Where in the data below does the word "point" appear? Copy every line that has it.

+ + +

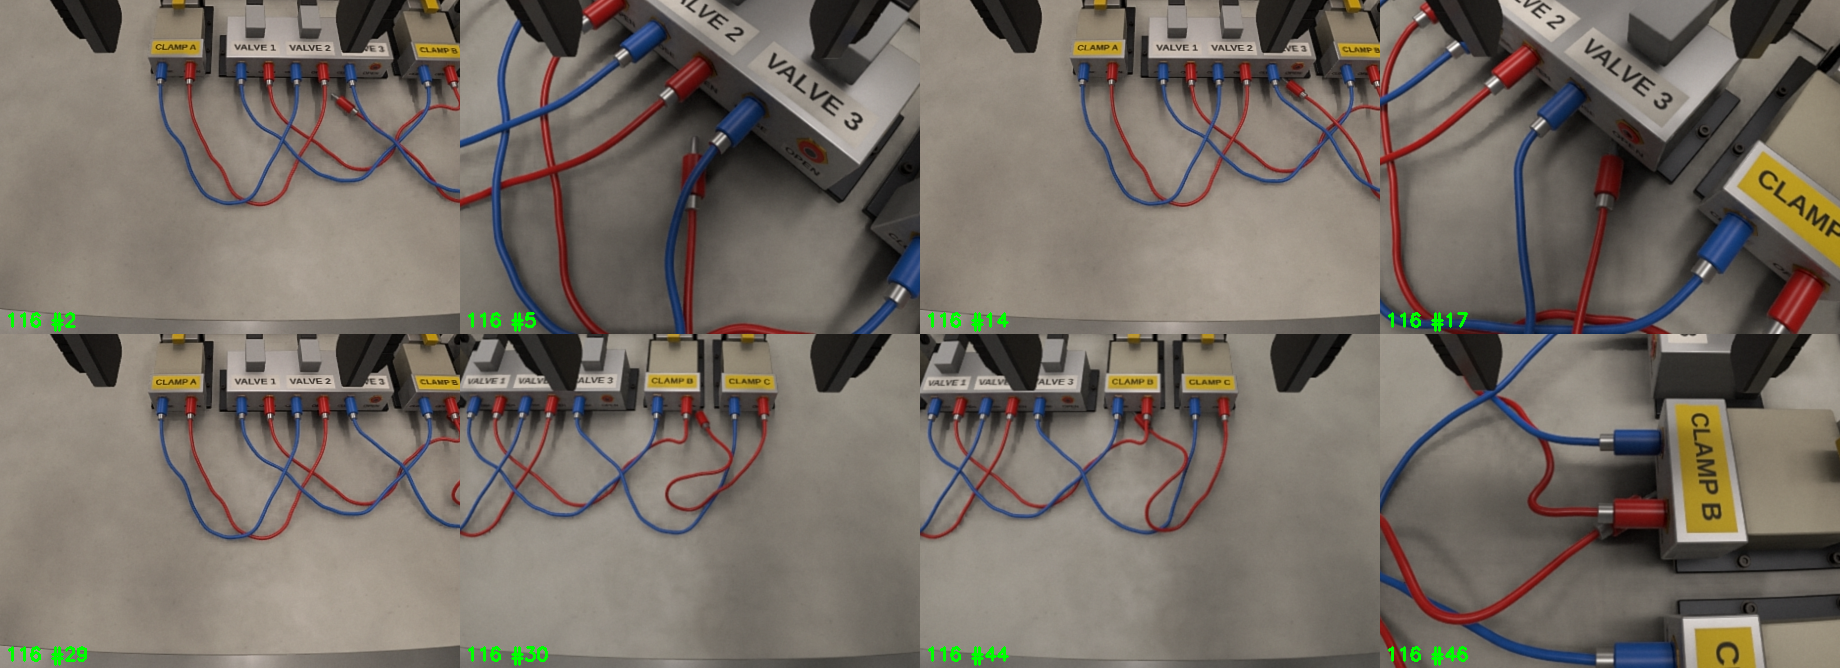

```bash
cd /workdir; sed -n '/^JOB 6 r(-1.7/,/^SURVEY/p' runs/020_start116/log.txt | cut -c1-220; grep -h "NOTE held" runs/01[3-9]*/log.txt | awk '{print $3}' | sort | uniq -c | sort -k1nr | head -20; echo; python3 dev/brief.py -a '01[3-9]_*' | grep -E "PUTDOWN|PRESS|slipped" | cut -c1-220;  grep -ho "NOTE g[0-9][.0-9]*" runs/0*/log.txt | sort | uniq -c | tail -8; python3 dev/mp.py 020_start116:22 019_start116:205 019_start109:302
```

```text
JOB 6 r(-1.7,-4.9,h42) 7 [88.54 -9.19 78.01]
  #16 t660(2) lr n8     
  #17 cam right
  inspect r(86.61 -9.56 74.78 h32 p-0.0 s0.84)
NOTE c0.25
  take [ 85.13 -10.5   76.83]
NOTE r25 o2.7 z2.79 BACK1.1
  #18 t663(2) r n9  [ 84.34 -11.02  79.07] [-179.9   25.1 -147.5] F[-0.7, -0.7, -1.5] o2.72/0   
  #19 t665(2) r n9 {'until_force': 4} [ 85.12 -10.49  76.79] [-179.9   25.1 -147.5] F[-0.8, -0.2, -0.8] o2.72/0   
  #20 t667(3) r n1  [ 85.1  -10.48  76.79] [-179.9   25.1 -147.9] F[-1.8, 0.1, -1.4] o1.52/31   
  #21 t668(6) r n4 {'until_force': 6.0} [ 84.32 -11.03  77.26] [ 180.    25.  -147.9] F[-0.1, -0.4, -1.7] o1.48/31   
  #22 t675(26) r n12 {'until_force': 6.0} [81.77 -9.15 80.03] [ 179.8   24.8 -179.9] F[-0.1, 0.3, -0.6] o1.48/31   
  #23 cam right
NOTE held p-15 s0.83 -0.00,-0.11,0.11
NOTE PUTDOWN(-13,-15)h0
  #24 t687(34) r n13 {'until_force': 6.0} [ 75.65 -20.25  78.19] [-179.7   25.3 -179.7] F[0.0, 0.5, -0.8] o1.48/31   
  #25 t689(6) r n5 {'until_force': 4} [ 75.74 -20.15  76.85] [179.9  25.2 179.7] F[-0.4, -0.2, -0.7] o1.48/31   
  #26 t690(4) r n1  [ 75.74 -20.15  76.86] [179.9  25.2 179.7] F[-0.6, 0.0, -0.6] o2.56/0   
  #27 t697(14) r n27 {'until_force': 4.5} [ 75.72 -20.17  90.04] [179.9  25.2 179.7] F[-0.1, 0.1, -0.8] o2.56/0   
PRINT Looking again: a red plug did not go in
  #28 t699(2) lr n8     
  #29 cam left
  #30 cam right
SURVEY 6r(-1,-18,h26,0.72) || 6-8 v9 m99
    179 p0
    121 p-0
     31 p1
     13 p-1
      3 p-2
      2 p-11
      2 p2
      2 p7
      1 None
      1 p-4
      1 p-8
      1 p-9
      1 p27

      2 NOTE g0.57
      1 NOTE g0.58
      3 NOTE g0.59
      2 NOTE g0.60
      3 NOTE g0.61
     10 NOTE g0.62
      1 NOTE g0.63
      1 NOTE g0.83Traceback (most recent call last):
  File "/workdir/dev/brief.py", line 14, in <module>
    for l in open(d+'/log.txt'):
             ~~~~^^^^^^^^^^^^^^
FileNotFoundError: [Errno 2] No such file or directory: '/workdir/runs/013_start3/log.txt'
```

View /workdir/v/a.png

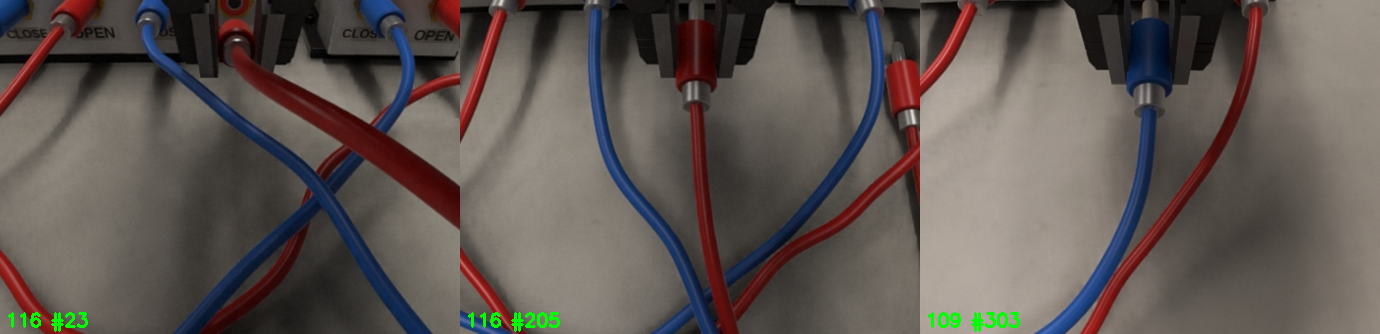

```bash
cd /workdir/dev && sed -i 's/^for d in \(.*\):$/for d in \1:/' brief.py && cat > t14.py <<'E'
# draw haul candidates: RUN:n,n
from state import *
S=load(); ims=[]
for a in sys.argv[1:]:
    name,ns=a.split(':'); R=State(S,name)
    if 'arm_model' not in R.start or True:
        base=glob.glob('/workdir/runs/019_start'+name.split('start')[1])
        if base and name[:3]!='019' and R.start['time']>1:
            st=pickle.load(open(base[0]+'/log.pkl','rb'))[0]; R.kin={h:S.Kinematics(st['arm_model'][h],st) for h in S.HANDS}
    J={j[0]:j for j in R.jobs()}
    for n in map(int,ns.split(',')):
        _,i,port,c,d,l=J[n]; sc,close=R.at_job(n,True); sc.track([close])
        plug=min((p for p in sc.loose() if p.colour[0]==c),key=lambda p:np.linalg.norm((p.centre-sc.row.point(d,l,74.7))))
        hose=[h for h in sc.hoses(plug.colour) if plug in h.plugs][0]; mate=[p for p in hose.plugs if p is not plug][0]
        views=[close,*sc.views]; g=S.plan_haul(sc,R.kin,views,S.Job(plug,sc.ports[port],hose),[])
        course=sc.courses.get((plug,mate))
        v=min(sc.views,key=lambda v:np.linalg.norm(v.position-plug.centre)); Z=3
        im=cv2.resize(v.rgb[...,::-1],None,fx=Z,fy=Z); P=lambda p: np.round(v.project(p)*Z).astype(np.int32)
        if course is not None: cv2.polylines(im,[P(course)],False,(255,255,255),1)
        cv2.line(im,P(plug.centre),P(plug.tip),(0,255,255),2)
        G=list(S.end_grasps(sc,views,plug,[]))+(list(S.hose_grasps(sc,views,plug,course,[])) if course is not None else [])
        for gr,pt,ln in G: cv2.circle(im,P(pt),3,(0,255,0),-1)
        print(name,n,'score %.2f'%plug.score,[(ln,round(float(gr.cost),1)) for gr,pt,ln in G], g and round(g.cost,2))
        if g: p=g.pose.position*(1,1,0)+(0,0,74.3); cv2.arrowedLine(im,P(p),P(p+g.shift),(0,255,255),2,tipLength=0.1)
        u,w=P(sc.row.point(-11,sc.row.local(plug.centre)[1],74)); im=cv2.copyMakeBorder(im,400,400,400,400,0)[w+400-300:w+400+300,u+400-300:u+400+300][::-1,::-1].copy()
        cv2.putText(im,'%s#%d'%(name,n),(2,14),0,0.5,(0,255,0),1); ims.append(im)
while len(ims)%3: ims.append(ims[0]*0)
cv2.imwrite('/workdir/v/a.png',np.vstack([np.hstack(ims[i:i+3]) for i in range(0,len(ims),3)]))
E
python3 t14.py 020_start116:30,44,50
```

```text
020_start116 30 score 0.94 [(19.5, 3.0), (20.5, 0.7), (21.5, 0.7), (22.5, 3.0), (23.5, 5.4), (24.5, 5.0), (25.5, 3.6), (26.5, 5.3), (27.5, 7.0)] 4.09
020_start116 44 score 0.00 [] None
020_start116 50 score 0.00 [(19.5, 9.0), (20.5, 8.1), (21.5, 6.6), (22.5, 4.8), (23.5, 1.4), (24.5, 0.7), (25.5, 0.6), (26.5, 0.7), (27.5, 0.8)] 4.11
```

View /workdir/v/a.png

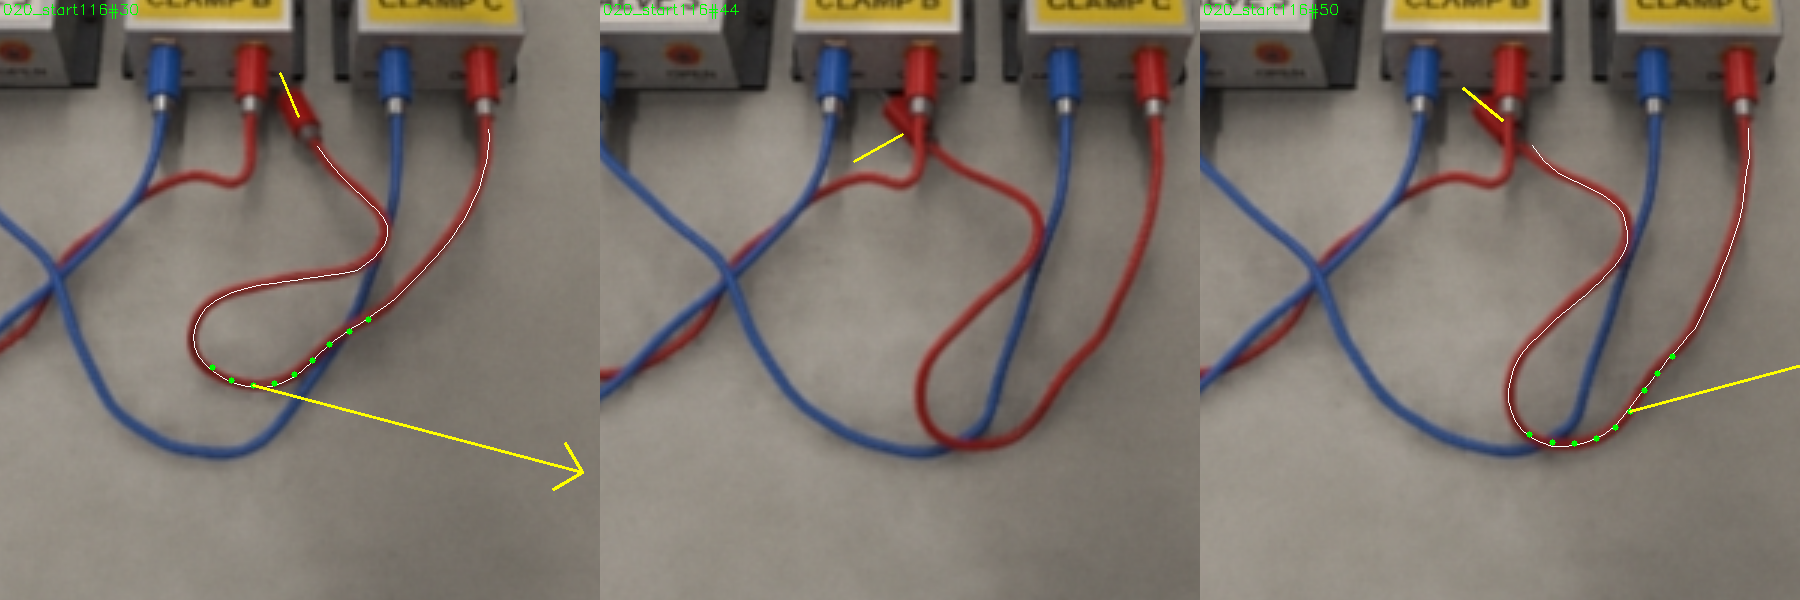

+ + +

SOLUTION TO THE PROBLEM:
        plug=min((p for p in sc.loose() if p.colour[0]==c),key=lambda p:np.linalg.norm((p.centre-sc.row.point(d,l,74.7))))
        u,w=P(sc.row.point(-11,sc.row.local(plug.centre)[1],74)); im=cv2.copyMakeBorder(im,400,400,400,400,0)[w+400-300:w+400+300,u+400-300:u+400+300][::-1,::-1].copy()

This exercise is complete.